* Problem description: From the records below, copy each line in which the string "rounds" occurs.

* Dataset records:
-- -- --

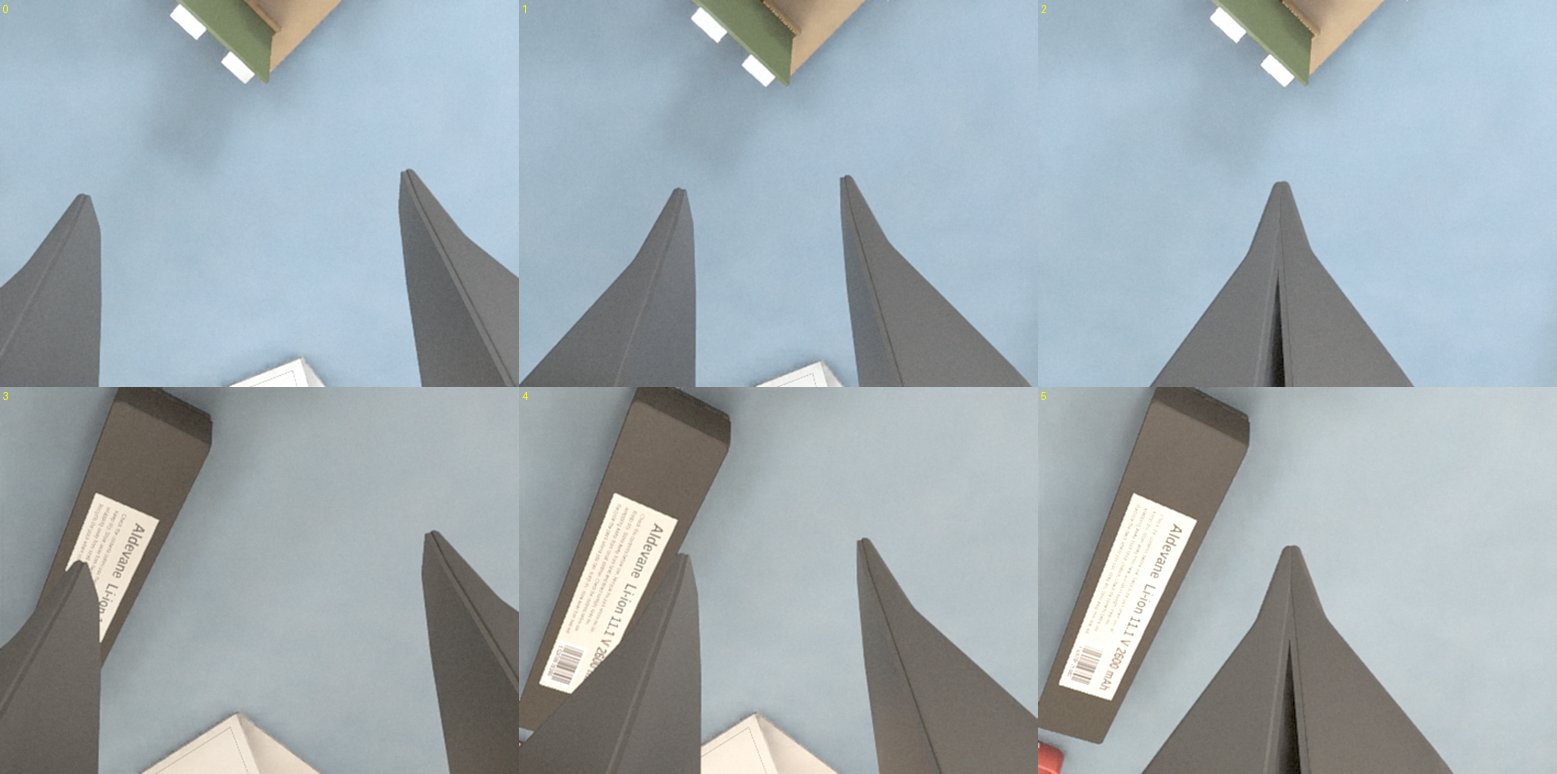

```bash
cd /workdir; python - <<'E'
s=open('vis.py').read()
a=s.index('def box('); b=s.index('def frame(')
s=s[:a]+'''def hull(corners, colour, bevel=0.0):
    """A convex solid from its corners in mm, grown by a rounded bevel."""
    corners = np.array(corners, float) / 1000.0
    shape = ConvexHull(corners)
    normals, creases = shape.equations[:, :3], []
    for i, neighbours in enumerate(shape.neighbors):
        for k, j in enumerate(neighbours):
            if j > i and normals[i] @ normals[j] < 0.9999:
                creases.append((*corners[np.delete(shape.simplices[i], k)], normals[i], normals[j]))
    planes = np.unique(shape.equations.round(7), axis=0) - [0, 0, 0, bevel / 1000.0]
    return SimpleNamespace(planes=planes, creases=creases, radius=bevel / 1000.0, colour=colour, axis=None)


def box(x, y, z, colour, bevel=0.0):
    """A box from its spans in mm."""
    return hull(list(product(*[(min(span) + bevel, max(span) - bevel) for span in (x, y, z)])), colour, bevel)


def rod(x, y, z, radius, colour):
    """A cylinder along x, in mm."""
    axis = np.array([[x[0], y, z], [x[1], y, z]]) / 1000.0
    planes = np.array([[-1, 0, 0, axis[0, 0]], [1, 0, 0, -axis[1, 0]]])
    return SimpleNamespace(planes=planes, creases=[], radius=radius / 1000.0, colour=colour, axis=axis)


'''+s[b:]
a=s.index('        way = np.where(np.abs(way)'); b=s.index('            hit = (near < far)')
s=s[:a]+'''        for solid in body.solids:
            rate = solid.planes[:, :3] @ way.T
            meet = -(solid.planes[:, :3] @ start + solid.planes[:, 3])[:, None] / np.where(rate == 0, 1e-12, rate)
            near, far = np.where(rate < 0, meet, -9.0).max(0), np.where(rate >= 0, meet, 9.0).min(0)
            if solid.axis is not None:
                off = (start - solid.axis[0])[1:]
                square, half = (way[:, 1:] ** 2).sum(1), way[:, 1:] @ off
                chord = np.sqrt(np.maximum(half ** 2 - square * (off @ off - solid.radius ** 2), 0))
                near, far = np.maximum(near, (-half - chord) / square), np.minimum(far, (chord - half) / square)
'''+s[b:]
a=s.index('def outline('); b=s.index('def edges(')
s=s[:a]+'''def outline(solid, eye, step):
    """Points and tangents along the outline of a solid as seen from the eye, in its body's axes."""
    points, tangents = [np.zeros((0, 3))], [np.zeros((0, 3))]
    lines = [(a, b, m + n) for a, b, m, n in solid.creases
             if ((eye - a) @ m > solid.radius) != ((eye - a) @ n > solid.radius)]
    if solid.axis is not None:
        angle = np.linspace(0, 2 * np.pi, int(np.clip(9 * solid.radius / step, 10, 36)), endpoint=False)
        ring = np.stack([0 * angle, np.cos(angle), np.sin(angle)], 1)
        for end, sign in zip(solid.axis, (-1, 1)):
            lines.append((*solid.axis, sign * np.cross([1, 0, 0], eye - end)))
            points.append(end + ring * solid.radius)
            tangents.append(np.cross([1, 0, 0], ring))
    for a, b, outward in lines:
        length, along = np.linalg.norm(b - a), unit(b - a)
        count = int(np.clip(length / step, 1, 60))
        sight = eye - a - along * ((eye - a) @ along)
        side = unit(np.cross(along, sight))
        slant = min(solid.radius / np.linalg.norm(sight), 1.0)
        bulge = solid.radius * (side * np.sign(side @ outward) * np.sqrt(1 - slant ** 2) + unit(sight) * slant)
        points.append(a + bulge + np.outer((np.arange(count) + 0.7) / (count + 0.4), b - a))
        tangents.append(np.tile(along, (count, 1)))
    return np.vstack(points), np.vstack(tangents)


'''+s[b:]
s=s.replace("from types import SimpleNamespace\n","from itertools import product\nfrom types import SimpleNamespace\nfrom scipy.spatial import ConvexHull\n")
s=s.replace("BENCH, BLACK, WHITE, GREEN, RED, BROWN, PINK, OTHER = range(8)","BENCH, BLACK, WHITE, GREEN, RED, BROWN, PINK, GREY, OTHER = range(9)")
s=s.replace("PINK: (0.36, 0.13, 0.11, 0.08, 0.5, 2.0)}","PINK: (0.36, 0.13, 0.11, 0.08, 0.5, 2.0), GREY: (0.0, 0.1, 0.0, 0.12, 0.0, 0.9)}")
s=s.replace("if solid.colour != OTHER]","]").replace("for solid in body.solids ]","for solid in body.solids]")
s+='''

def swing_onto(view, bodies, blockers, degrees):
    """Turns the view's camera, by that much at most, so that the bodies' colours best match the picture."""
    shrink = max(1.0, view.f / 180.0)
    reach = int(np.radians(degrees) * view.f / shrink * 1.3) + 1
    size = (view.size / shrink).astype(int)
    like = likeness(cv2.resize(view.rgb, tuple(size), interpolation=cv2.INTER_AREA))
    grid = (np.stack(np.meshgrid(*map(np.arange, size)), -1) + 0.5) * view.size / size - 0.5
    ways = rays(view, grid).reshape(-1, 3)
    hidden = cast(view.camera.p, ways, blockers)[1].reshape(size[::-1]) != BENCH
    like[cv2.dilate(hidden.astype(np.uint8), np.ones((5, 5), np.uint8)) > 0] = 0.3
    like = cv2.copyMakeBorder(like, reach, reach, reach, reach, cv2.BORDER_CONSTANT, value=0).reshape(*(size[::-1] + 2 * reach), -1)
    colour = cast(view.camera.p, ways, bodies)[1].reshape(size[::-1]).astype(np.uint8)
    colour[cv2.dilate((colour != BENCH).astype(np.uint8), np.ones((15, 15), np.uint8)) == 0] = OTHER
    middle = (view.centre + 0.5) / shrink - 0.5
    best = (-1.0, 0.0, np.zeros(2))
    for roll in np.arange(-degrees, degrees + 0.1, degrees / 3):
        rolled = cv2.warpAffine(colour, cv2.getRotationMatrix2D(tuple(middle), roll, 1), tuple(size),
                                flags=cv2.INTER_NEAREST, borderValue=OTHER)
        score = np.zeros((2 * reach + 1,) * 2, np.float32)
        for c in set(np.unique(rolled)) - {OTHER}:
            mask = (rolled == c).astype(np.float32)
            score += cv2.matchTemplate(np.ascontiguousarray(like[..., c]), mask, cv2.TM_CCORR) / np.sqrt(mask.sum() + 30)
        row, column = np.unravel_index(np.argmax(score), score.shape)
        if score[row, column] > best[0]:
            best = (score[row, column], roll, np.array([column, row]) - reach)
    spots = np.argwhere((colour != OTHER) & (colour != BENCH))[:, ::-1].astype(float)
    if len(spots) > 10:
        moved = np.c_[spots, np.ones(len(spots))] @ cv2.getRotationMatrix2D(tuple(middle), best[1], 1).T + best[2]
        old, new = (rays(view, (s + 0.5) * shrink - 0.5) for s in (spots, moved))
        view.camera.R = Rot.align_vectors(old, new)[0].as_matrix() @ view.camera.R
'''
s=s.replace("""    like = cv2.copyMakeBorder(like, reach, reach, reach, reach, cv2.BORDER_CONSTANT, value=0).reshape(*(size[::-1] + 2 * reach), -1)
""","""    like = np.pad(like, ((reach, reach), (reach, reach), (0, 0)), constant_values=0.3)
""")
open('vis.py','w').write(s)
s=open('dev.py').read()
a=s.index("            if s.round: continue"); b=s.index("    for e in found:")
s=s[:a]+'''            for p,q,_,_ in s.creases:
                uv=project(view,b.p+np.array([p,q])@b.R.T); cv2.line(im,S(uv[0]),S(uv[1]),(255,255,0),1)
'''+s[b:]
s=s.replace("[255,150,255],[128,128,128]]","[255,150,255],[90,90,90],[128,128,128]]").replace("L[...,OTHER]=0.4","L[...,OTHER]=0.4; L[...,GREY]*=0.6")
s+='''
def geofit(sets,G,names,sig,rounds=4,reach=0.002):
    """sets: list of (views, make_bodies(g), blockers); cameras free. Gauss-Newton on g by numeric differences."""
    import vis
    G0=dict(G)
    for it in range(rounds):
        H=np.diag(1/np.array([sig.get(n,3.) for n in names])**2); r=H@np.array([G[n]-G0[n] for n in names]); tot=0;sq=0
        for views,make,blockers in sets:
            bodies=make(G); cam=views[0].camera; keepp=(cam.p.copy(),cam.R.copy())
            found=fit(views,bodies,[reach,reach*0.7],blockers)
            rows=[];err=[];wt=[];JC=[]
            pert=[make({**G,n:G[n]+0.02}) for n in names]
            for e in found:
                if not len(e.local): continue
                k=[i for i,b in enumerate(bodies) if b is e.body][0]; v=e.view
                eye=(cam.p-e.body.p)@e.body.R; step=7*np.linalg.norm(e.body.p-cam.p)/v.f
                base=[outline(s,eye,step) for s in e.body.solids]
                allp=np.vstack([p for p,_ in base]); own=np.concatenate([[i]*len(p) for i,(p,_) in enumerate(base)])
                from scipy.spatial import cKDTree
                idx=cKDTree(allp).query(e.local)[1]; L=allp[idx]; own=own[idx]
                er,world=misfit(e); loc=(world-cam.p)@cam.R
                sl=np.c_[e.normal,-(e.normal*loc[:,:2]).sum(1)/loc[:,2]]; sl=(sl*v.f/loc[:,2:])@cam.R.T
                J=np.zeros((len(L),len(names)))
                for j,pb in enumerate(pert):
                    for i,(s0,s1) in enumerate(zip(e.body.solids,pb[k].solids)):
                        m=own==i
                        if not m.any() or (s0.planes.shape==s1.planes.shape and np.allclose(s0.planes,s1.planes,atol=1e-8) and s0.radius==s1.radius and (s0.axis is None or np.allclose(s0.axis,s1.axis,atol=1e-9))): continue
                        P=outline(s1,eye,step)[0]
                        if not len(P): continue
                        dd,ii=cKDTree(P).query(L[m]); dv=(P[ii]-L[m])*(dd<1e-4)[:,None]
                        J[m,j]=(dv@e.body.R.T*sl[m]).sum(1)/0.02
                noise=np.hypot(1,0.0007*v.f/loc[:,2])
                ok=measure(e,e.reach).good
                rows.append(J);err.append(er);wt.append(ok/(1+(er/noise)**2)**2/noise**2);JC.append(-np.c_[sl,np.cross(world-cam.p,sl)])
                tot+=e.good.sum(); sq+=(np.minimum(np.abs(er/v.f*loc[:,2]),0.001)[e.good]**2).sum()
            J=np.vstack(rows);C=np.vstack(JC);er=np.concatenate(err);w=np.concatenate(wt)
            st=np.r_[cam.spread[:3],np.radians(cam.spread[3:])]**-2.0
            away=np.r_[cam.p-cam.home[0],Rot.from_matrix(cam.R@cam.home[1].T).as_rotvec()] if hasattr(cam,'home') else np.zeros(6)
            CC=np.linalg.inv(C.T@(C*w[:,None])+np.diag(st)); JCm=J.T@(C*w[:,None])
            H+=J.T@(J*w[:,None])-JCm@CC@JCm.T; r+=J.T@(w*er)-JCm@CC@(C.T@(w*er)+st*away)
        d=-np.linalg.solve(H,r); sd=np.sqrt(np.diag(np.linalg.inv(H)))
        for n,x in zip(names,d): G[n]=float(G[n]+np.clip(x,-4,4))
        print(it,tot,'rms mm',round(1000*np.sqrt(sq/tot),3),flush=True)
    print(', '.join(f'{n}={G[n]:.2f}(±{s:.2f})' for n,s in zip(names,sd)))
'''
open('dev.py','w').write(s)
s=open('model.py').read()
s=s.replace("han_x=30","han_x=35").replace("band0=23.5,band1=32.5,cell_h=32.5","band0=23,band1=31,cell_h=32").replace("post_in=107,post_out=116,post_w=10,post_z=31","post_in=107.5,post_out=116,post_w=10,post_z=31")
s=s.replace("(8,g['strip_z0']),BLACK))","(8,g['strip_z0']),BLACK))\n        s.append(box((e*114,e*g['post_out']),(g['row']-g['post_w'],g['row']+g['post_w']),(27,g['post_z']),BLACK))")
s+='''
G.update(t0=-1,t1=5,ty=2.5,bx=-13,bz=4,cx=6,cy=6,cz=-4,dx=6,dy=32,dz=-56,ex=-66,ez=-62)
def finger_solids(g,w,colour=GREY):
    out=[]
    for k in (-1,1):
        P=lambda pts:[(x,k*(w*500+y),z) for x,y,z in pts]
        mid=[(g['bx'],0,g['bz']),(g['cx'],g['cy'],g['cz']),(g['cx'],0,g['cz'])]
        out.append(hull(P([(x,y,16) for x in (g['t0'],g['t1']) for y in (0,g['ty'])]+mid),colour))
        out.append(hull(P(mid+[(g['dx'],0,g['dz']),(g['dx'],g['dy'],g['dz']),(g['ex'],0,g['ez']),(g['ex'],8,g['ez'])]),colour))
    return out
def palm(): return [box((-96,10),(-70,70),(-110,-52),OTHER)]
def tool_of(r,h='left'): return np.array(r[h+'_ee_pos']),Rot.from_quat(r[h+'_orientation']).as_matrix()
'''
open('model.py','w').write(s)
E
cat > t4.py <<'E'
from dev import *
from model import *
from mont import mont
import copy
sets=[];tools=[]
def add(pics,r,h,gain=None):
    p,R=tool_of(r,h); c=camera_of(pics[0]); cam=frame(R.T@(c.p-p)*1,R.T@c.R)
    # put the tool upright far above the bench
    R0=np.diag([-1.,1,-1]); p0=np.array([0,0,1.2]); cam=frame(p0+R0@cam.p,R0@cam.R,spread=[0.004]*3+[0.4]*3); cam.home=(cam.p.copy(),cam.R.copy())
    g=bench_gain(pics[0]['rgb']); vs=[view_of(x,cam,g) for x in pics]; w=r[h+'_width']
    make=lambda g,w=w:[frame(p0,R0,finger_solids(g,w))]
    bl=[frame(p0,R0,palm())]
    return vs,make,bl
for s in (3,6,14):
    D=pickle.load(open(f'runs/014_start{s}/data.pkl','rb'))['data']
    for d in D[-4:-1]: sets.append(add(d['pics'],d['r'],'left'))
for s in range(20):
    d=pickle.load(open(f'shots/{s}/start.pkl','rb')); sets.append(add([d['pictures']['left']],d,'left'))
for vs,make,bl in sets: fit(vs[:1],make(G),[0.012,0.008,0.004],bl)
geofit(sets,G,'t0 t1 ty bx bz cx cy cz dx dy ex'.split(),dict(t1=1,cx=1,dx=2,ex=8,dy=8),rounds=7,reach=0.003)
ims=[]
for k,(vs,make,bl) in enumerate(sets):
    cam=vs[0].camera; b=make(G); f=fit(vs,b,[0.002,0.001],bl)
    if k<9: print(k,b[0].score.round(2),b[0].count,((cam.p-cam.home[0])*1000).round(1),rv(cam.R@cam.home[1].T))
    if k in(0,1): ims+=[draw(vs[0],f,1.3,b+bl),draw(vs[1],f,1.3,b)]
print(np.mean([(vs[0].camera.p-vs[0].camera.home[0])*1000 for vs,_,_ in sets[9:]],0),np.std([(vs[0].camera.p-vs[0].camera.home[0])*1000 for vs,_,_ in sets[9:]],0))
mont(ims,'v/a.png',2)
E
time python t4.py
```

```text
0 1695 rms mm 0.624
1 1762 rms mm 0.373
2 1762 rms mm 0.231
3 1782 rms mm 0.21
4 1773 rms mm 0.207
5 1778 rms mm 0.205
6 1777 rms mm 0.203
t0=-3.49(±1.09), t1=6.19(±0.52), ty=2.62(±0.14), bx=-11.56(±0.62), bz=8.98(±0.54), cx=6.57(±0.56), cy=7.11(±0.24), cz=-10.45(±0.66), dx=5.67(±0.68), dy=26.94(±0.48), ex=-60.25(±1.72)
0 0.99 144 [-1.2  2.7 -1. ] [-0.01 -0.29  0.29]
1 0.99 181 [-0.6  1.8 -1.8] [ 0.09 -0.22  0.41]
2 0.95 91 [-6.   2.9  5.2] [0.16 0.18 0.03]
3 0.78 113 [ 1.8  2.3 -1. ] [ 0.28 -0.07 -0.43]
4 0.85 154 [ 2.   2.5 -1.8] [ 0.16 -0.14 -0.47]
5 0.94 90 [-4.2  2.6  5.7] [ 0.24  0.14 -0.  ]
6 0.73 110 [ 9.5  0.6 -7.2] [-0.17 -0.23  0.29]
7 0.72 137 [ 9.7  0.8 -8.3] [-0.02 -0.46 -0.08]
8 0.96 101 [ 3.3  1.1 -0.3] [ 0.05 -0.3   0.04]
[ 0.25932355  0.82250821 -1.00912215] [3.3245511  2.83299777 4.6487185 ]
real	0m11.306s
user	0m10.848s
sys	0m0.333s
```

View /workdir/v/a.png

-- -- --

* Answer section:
def geofit(sets,G,names,sig,rounds=4,reach=0.002):
    for it in range(rounds):
geofit(sets,G,'t0 t1 ty bx bz cx cy cz dx dy ex'.split(),dict(t1=1,cx=1,dx=2,ex=8,dy=8),rounds=7,reach=0.003)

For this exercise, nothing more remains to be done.